Divisors come in pairs. If i divides n, then n / i divides n as well, and the two multiply back to n. For 28, 2 pairs with 14, and 4 pairs with 7. The smaller member of every pair is at most the square root of n, and the larger is at least the square root. So scanning i only from 1 up to the square root of n discovers every divisor: each time i divides n, record both i and n / i.

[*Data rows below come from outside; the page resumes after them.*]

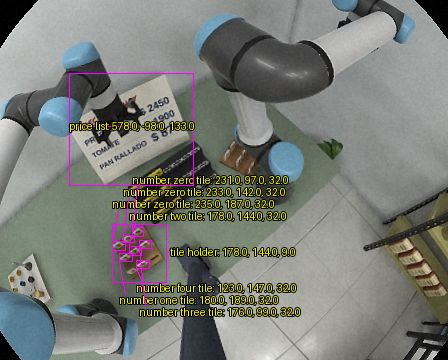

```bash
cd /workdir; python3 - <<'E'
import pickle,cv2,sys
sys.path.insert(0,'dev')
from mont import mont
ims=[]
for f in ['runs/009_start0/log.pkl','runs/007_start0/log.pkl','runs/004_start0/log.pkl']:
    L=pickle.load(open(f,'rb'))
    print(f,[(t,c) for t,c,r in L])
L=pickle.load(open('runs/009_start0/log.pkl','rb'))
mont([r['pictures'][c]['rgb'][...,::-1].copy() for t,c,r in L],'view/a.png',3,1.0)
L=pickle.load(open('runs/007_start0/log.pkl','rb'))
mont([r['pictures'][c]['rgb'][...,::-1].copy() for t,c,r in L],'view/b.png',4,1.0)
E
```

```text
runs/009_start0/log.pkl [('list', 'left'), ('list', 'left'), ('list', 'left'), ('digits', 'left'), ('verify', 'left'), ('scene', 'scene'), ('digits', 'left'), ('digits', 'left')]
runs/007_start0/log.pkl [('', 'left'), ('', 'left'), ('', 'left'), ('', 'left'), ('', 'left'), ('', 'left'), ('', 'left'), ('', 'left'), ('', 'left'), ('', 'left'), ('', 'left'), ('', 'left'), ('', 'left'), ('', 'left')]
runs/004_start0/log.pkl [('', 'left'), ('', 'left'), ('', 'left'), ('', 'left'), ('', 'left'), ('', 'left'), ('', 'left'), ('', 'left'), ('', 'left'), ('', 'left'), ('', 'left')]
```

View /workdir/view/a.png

Two details keep the sum correct. First, the sum must count 1 but exclude n, since n is not a proper divisor. The pair built from i = 1 is 1 and n, so the larger member must not be added. Starting the sum at 1 and beginning the loop at i = 2 records the 1 without pulling in n. Second, when n is a perfect square, i and n / i are equal at the square root, and adding both would double-count it. Add the paired divisor only when i and n / i differ. This brings the work down from linear to O(sqrt n).

Algorithm

Example Walkthrough

Input:

The value 28 is greater than 1, so the sum starts at 1, accounting for the divisor 1 while leaving out 28 itself. The loop runs i from 2 while i * i is at most 28, which means i goes up to 5. At i = 2, 2 divides 28, so 2 is added and its pair 28 / 2 = 14 is added, bringing the sum to 1 + 2 + 14 = 17. At i = 3, 3 does not divide 28, so nothing changes. At i = 4, 4 divides 28, so 4 is added and its pair 28 / 4 = 7 is added, bringing the sum to 17 + 4 + 7 = 28. At i = 5, 5 does not divide 28. Since 6 * 6 = 36 is greater than 28, the loop stops. The final sum is 28, which equals n, so the answer is true.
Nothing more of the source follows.